Monee, Sea’s digital financial services unit, has become another pillar of growth. Revenue rose 57.8 per cent to US$1.2 billion, while consumer and small-business loans outstanding reached US$9.9 billion. Non-performing loans more than 90 days past due remained at 1.1 per cent, a key metric as the company expands credit services across emerging markets where risk controls are critical.

Garena, once Sea’s dominant profit engine, also showed stronger momentum. Bookings rose 20.1 per cent to US$931.4 million, while quarterly active users stood at 666.5 million. The unit remains anchored by Free Fire, but Sea’s AI push suggests management sees broader potential in development tools, content generation, player engagement and operational efficiency.

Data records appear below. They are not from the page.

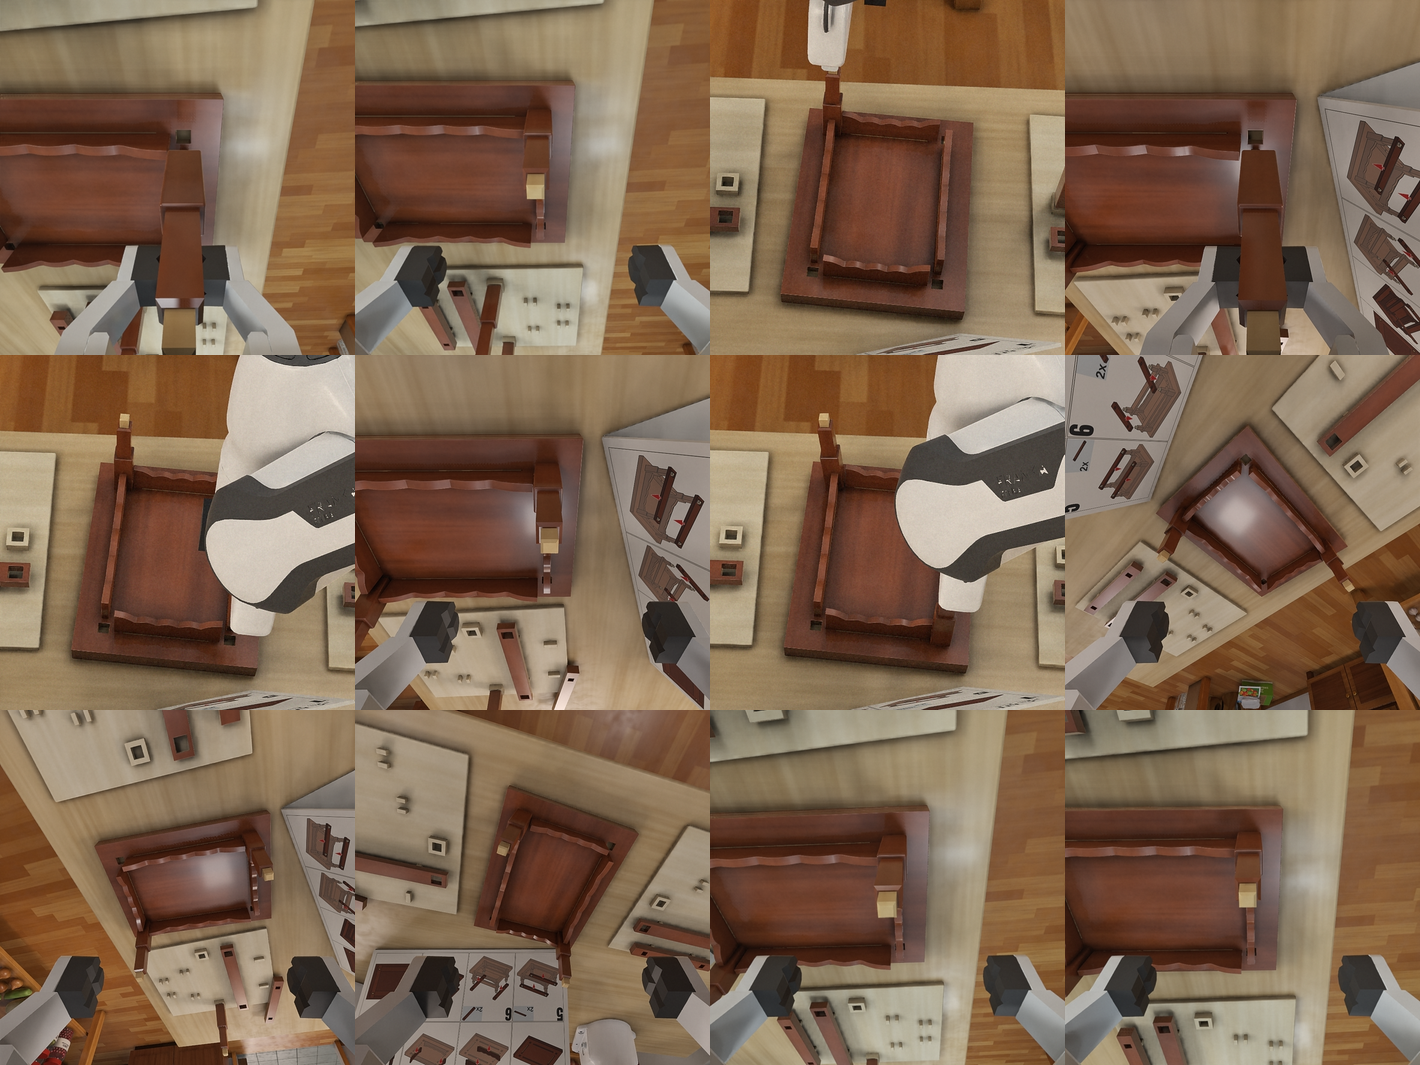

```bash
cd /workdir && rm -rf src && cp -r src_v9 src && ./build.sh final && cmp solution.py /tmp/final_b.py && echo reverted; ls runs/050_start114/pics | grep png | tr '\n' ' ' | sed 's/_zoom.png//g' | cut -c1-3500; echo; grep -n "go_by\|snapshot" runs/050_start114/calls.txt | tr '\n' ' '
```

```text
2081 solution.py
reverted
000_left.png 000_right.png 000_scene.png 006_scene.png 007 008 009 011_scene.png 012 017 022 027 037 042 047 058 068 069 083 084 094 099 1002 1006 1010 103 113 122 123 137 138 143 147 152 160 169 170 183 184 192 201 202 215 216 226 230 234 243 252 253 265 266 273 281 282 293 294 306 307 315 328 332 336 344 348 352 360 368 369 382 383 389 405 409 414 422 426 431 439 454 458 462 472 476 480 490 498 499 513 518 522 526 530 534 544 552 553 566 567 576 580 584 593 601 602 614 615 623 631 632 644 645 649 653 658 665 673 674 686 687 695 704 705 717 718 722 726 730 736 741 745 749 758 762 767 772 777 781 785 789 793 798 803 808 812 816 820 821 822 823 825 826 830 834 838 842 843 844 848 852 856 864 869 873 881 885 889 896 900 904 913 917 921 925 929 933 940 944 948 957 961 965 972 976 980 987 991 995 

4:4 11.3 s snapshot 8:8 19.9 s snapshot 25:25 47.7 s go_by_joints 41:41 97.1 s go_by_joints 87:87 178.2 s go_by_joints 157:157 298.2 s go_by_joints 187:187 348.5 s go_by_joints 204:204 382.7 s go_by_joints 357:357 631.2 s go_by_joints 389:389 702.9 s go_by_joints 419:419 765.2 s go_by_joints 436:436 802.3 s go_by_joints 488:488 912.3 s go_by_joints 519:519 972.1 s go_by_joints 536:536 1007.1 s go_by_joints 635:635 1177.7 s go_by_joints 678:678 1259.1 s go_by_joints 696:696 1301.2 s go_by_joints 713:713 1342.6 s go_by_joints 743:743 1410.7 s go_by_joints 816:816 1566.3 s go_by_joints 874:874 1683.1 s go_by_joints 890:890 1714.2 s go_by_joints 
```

Sea’s AI Centre of Excellence in Singapore adds another layer to the strategy. The centre is intended to strengthen local AI capabilities, support enterprise adoption and develop talent in areas such as engineering, research and product development. Its launch aligns the company with Singapore’s broader ambition to become a regional AI hub and gives Sea a clearer institutional base for experimentation.

The investment team could give Sea access to external innovation at a time when start-ups are moving faster than large platforms in areas such as autonomous commerce, generative game design, fraud detection, credit scoring and AI-enabled logistics. The challenge will be distinguishing durable business models from inflated valuations in a crowded funding environment.

Investors will be watching whether Sea’s AI spending produces measurable gains in revenue growth, user engagement and margin improvement. The company has already shown that it can rebuild profitability after years of expansion-led losses. Its next test is whether AI can become more than an efficiency tool and help create the next major growth curve for one of South-east Asia’s most valuable technology groups.